A hybrid clustering-based type-2 adaptive neuro-fuzzy forecasting model for smart control systems

Abstract

The practical applicability of smart control systems suffers from the existence of uncertainty in the physical parameters, sensor measurements and external excitations. Effective methods and its ease of implementation are required in the real-time active control strategies. To this end, in this research, we introduce an overlapping clusters and Multilayer Extreme Learning Machine (ML-ELM)-aided interval type-2 Takagi-Sugeno fuzzy inference system for vibration mitigation of smart structures. The combined Fuzzy C-Means (FCM) and imperialist competitive algorithm (ICA) with respect to degree of fuzzy overlap between clusters was utilized for characterizing the upper and lower membership functions forming the antecedent part.

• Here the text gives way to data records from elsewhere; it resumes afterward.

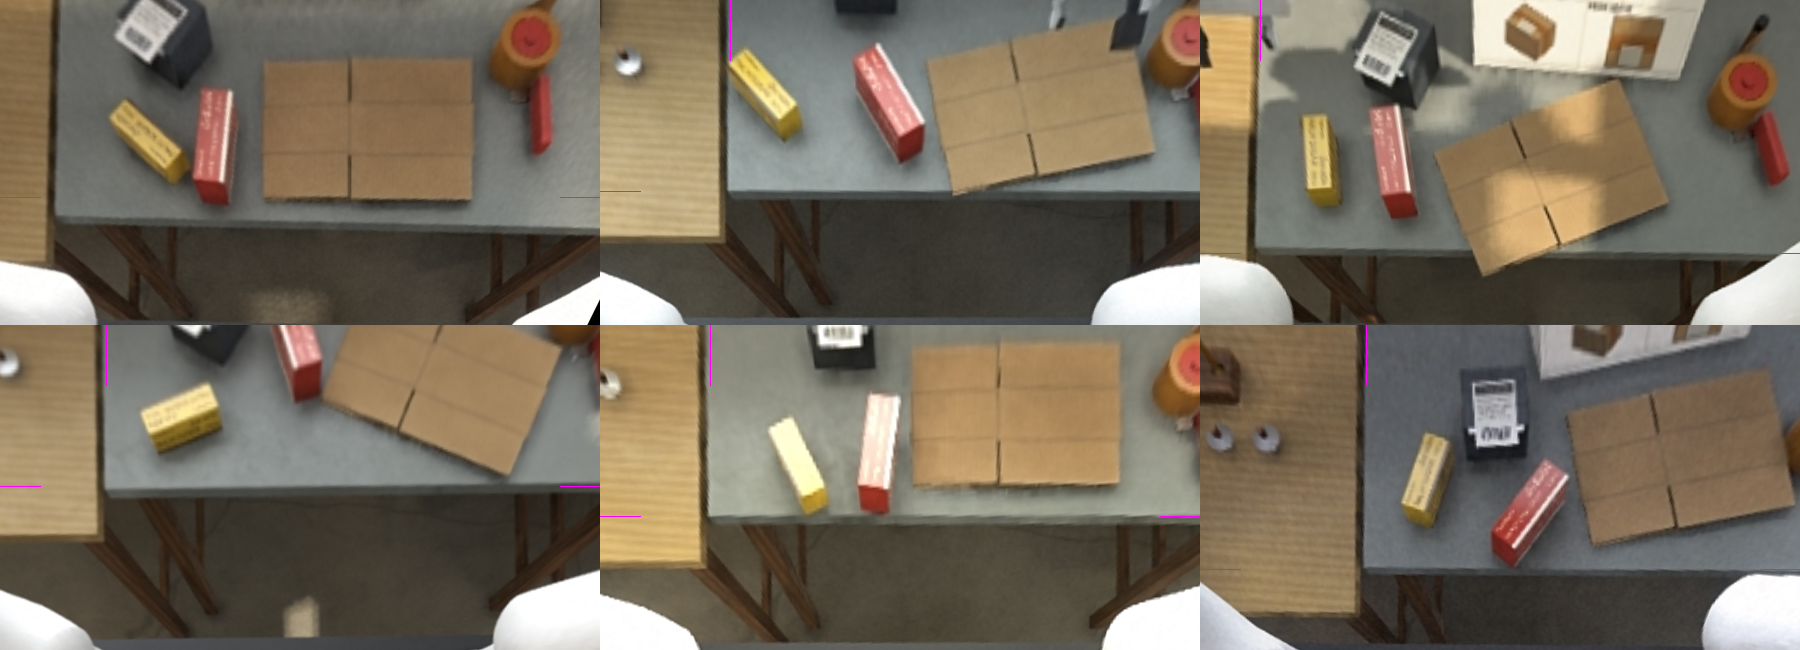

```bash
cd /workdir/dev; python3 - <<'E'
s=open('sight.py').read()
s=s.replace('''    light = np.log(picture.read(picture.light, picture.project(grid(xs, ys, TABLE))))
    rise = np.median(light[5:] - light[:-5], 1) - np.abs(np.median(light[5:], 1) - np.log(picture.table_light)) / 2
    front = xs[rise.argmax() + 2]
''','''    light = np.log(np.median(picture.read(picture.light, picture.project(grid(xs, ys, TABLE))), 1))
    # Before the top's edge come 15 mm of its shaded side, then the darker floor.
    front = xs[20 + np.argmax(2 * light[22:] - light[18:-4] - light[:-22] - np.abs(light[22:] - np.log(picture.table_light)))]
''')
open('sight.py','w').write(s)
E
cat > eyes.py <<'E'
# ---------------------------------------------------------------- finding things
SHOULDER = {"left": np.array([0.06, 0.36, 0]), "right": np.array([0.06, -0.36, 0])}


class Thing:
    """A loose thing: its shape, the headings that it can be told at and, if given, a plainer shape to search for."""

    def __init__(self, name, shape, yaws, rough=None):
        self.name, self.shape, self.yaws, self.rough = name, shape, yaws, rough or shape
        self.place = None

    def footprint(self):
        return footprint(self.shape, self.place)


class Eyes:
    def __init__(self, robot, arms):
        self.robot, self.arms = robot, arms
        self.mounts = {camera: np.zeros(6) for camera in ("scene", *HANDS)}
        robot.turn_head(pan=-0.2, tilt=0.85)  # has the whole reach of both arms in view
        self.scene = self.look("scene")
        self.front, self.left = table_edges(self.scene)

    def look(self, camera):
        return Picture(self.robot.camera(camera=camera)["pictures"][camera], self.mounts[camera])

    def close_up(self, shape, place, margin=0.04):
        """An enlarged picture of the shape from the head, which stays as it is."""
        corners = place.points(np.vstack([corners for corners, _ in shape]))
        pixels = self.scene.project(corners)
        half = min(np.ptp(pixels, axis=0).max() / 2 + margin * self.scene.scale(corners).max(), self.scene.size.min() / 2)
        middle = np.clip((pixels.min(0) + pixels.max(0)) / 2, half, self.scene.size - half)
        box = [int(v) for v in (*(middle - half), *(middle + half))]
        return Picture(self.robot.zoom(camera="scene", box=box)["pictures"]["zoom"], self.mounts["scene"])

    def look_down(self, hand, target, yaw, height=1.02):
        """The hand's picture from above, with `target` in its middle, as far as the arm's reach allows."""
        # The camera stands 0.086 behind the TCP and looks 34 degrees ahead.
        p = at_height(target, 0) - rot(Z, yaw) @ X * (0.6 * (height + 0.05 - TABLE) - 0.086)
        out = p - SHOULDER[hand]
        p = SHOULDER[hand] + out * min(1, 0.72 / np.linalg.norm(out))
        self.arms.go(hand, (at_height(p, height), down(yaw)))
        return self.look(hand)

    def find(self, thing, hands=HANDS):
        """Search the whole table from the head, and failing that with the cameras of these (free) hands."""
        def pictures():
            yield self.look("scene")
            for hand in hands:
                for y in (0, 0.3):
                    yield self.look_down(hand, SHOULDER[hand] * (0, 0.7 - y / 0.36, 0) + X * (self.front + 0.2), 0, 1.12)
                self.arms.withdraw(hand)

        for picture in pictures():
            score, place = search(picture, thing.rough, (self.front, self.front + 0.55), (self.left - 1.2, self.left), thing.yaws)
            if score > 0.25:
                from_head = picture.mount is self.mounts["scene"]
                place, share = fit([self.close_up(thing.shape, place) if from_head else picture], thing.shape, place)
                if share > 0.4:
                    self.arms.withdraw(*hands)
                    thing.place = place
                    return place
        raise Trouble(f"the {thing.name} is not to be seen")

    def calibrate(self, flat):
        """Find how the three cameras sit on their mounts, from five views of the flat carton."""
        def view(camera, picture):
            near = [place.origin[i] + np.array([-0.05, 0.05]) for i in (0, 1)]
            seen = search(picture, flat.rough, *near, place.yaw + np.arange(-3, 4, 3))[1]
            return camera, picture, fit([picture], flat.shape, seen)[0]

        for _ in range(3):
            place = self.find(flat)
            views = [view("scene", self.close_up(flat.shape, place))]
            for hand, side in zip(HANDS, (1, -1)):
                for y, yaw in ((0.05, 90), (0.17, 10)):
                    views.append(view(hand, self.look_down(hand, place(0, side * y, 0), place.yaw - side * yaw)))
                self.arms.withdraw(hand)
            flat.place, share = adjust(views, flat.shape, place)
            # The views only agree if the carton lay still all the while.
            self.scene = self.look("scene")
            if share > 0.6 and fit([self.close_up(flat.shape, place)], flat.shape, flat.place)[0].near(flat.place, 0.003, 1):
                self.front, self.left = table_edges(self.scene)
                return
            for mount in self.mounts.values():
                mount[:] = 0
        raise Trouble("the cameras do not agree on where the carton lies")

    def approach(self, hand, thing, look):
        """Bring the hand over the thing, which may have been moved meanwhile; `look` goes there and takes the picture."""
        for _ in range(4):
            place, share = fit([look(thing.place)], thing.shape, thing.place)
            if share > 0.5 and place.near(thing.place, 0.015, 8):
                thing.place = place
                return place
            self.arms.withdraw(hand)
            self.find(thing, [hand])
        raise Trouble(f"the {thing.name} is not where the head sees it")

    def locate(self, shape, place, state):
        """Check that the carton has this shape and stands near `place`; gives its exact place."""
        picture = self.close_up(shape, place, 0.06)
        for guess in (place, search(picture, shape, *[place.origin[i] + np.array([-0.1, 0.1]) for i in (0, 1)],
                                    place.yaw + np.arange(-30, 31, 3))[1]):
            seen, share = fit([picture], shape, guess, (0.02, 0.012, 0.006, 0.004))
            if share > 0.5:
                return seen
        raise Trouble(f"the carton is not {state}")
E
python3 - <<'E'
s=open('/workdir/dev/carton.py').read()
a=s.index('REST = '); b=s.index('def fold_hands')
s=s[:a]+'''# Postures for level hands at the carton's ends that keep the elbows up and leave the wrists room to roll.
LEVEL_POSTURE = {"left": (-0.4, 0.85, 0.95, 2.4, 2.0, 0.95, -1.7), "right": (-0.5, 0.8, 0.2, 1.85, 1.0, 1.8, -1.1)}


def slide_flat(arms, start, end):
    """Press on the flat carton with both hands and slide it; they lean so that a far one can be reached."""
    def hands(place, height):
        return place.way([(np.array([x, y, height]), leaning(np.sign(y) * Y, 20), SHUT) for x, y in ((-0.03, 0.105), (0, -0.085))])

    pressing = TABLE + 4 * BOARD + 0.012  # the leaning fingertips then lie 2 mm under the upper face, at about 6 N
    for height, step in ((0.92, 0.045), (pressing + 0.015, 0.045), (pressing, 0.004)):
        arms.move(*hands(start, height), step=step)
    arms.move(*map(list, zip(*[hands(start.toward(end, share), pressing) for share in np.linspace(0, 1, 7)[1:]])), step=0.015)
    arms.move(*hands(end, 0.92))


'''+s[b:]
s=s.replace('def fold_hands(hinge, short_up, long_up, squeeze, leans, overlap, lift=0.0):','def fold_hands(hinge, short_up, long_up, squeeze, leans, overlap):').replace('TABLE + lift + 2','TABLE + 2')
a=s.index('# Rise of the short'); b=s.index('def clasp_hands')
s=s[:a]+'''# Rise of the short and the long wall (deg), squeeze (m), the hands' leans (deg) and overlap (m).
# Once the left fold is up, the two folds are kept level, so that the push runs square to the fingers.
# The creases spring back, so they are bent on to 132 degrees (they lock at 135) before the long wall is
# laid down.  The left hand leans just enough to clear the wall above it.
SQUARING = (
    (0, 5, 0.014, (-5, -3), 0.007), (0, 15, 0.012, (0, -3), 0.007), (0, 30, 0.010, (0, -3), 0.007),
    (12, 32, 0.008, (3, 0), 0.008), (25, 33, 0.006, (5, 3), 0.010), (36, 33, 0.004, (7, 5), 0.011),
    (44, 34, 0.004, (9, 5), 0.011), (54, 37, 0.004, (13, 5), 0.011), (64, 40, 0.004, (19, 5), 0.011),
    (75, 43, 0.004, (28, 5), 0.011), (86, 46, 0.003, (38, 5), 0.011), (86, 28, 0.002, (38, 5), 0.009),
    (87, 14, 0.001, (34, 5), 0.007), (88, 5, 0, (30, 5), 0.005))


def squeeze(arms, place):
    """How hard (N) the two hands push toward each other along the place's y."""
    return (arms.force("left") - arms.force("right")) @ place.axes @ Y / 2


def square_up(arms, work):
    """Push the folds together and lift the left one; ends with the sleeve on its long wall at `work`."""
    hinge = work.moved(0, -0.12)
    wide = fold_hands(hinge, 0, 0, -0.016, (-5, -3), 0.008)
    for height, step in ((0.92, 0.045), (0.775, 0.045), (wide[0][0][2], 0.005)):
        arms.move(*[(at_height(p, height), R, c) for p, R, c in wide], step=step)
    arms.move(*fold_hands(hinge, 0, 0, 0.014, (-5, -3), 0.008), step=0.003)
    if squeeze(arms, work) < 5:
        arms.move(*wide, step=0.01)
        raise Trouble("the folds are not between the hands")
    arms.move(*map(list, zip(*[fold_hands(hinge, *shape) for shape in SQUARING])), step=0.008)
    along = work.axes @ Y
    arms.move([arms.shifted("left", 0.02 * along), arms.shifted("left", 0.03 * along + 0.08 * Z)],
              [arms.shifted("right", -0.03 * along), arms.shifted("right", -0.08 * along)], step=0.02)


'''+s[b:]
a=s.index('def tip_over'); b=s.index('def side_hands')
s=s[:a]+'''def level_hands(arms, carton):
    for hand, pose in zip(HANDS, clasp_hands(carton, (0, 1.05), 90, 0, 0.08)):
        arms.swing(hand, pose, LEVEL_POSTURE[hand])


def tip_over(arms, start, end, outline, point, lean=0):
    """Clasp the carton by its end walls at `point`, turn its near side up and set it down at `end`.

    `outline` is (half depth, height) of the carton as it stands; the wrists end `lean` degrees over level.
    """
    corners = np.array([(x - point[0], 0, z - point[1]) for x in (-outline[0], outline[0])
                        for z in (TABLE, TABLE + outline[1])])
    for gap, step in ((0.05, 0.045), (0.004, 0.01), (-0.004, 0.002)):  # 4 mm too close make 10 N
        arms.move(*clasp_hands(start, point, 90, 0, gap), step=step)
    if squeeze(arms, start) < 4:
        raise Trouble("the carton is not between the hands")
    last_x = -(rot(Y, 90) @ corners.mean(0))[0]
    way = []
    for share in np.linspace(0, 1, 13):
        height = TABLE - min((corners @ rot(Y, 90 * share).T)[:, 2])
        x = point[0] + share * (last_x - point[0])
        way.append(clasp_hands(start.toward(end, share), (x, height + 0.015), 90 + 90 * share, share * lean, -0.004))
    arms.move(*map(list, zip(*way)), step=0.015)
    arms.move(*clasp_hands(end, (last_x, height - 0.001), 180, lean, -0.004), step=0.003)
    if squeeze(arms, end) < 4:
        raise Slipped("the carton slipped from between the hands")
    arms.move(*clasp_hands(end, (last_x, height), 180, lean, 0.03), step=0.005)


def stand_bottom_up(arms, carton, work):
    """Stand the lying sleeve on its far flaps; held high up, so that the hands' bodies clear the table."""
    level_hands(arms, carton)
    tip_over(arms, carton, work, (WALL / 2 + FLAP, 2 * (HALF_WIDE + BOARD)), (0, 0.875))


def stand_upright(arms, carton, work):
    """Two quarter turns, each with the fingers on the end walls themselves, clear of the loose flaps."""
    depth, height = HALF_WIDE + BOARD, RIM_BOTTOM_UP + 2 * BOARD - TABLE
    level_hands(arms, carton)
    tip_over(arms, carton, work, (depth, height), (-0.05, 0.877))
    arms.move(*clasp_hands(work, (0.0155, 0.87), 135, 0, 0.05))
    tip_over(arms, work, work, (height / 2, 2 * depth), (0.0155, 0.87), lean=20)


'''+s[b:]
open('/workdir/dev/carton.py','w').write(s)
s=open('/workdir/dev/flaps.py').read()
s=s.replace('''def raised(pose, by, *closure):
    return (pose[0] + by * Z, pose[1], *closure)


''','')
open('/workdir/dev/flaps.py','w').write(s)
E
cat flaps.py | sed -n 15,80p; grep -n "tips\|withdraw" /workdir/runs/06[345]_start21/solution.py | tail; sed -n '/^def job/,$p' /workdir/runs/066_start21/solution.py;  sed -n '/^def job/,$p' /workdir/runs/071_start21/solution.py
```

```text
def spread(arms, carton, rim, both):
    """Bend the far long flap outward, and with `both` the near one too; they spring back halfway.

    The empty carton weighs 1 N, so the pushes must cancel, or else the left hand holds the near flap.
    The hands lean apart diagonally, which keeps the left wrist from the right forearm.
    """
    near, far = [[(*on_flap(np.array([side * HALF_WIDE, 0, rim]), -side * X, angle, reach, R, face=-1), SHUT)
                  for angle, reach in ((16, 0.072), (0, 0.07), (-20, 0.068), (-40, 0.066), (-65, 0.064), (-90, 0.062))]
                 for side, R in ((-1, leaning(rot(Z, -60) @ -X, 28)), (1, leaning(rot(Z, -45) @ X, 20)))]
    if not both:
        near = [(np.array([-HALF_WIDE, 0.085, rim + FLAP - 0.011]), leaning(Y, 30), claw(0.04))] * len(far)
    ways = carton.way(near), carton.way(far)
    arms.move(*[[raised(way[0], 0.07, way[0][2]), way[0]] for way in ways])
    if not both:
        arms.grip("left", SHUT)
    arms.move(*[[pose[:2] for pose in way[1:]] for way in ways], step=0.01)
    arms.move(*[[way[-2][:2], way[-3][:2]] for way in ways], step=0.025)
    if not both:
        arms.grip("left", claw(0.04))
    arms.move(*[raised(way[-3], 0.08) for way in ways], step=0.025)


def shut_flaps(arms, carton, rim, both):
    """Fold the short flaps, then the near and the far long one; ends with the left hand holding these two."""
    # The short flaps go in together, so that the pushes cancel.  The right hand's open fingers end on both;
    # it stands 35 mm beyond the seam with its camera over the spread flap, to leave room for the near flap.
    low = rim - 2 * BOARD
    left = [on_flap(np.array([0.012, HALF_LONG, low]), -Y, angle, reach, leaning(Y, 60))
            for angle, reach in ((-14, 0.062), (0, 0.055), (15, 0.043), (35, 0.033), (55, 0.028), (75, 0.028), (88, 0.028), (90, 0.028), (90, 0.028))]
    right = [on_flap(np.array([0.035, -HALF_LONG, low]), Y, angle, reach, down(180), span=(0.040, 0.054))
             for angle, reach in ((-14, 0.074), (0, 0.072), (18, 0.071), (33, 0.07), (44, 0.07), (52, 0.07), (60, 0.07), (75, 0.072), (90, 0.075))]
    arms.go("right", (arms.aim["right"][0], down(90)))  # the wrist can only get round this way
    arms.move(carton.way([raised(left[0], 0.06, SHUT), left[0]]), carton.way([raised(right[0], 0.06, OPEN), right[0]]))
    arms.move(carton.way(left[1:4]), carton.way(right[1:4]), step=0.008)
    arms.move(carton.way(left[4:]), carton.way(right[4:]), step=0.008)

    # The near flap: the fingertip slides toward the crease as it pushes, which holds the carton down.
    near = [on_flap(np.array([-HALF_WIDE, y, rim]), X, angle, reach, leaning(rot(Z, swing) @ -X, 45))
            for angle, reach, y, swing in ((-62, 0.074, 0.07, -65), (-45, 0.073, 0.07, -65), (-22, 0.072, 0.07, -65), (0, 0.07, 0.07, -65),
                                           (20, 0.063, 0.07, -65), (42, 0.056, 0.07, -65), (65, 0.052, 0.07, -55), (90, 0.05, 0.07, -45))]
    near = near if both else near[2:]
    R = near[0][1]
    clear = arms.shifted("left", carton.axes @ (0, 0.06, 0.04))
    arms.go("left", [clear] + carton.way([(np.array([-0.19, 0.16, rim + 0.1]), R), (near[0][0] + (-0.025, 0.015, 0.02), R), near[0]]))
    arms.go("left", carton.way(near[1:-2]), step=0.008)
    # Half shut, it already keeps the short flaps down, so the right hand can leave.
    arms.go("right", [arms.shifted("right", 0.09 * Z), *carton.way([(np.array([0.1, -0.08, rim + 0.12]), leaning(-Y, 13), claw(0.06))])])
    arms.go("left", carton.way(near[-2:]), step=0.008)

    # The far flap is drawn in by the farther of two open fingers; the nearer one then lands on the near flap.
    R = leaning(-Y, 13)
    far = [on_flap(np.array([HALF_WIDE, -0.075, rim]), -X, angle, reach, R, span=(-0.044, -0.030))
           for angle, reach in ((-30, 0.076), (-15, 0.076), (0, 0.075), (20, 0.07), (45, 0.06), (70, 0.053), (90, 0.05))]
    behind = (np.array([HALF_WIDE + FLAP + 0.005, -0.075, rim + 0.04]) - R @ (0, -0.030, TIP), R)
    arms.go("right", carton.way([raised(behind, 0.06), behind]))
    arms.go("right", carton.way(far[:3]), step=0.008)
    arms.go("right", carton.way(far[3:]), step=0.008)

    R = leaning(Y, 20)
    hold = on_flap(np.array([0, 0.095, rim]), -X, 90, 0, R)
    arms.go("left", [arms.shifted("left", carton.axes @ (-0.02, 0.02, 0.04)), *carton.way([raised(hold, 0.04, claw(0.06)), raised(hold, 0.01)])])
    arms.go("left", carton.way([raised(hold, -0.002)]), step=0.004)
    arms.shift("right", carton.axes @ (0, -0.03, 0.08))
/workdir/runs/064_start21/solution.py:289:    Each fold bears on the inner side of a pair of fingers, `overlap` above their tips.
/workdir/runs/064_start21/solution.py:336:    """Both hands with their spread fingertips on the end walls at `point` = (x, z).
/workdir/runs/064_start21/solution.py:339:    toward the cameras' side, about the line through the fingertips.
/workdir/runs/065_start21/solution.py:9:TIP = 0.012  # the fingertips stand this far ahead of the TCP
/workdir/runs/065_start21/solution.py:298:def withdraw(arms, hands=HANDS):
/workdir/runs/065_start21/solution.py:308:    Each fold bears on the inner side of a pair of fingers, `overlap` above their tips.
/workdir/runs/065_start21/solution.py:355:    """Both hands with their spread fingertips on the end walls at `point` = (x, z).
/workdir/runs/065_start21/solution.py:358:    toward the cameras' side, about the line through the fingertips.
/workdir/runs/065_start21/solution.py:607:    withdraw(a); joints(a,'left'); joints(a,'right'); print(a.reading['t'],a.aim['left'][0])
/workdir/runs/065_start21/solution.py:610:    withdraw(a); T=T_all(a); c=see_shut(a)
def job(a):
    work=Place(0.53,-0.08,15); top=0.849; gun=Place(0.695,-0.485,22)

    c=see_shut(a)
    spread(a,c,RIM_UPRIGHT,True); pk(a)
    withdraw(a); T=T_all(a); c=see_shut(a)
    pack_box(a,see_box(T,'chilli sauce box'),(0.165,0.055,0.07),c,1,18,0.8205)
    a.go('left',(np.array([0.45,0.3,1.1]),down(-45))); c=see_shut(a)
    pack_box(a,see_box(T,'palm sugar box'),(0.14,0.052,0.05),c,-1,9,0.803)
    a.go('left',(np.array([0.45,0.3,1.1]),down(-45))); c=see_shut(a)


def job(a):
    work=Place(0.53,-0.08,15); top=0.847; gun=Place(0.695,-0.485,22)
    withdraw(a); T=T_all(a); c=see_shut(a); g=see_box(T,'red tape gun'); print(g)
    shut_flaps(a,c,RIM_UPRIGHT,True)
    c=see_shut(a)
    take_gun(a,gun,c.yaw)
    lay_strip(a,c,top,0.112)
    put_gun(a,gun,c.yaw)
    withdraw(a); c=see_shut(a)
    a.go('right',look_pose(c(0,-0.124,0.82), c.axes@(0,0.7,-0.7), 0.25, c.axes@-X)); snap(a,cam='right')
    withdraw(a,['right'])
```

Furthermore, indeterminacy was modeled as footprint of uncertainty (FOU) and automatically formed based on statistical characteristics of soft clusters. The consequent parameters were adjusted by hybridization of ML-ELM and overlapping clusters, then the adaptivity was guaranteed. The predictive accuracy and generalization capability of the proposed method were demonstrated over the estimation of active control effort. Finally, to prove the practicability of the implemented framework, it was applied to four high-rise, mid-rise and low-rise benchmark building structures equipped with active mass damper (AMD), active tendon and active bracing system (ABS). The obtained results demonstrated the higher predictive accuracy and generalization ability of the presented data-driven control scheme compared to the other standard technical machine learning strategies. This practical guideline is easy to implement and automates control engineering tasks in real-time applications, solving one of the most challenging aspects of smart control systems.